When apologists for Israel are confronted with the charge of ethnocracy, or rather, with the charge that ethnocracy is incompatible with democracy, they tend to offer two broad responses. One is a form of denial, in which it is emphasized that Israel is a democracy. Arabs in Israel are, in this narrative, citizens of a democratic state, and that renders moot questions of inequality and discrimination, and of ‘belonging’ in citizenship. The other, more thoughtful, response is the acknowledgment of an ideological dissonance, the expressed confidence that the difficulty can be managed politically, and often, the implication that such problems exist in many or most multi-ethnic nation-states.  The second response can itself be viewed as a deployment of two opposed discourses: one, in which Israel is exceptional but capable of ‘managing’ that exceptionality, and another, in which there is no exception: ‘the Jews’ have a right to control their national destiny in their nation-state just as ‘the French’ or ‘the English’ do in theirs, and the problems faced by ‘Arabs’ or ‘Palestinians’ in Israel are no more unusual or intractable than those of minorities in France or England.

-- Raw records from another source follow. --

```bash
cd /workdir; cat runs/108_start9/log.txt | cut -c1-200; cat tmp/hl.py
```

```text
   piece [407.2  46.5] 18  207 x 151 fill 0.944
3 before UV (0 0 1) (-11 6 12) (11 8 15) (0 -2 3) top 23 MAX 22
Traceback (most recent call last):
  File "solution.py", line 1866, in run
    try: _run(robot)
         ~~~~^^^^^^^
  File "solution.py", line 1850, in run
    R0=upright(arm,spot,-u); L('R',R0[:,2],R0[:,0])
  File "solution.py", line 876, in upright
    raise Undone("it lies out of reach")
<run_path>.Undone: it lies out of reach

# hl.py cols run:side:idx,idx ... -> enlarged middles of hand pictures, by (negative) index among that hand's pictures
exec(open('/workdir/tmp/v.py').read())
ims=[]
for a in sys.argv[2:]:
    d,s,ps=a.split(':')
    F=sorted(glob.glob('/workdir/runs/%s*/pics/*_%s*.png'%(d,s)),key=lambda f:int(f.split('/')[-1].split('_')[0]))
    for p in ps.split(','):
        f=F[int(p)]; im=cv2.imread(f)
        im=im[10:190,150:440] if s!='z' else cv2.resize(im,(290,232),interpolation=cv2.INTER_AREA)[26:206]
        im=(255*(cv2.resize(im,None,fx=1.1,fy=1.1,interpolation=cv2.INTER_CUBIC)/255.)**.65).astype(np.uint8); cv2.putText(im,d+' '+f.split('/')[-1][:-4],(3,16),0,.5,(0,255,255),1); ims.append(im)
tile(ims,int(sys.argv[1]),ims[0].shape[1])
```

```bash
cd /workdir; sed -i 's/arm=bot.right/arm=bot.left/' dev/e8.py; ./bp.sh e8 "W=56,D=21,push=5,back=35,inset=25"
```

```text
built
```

Since the first response (denial) is transparently unsustainable within the Israeli consensus on what constitutes a ‘Jewish state,’ let us look more closely at the second. On the face of it, the French, English or German parallels appear to make sense. There are, however, several problems with the analogy. One is that when we talk about ethnic tensions in Western European countries, we are talking primarily about anti-immigrant racism. Without taking anything away from the seriousness of such racism, it might be conceded that it is one thing to bar immigrants from full membership in the nation-state for a limited period of time, and another thing altogether when the indigenous population is treated like immigrants by a regime of immigrants. Even in settler-colonial democracies like the United States and Australia (not to mention South Africa), with their histories of extreme racial violence and dispossession, a legal, political and popular consensus has evolved after the Second World War to include the indigenous population in the community of the state.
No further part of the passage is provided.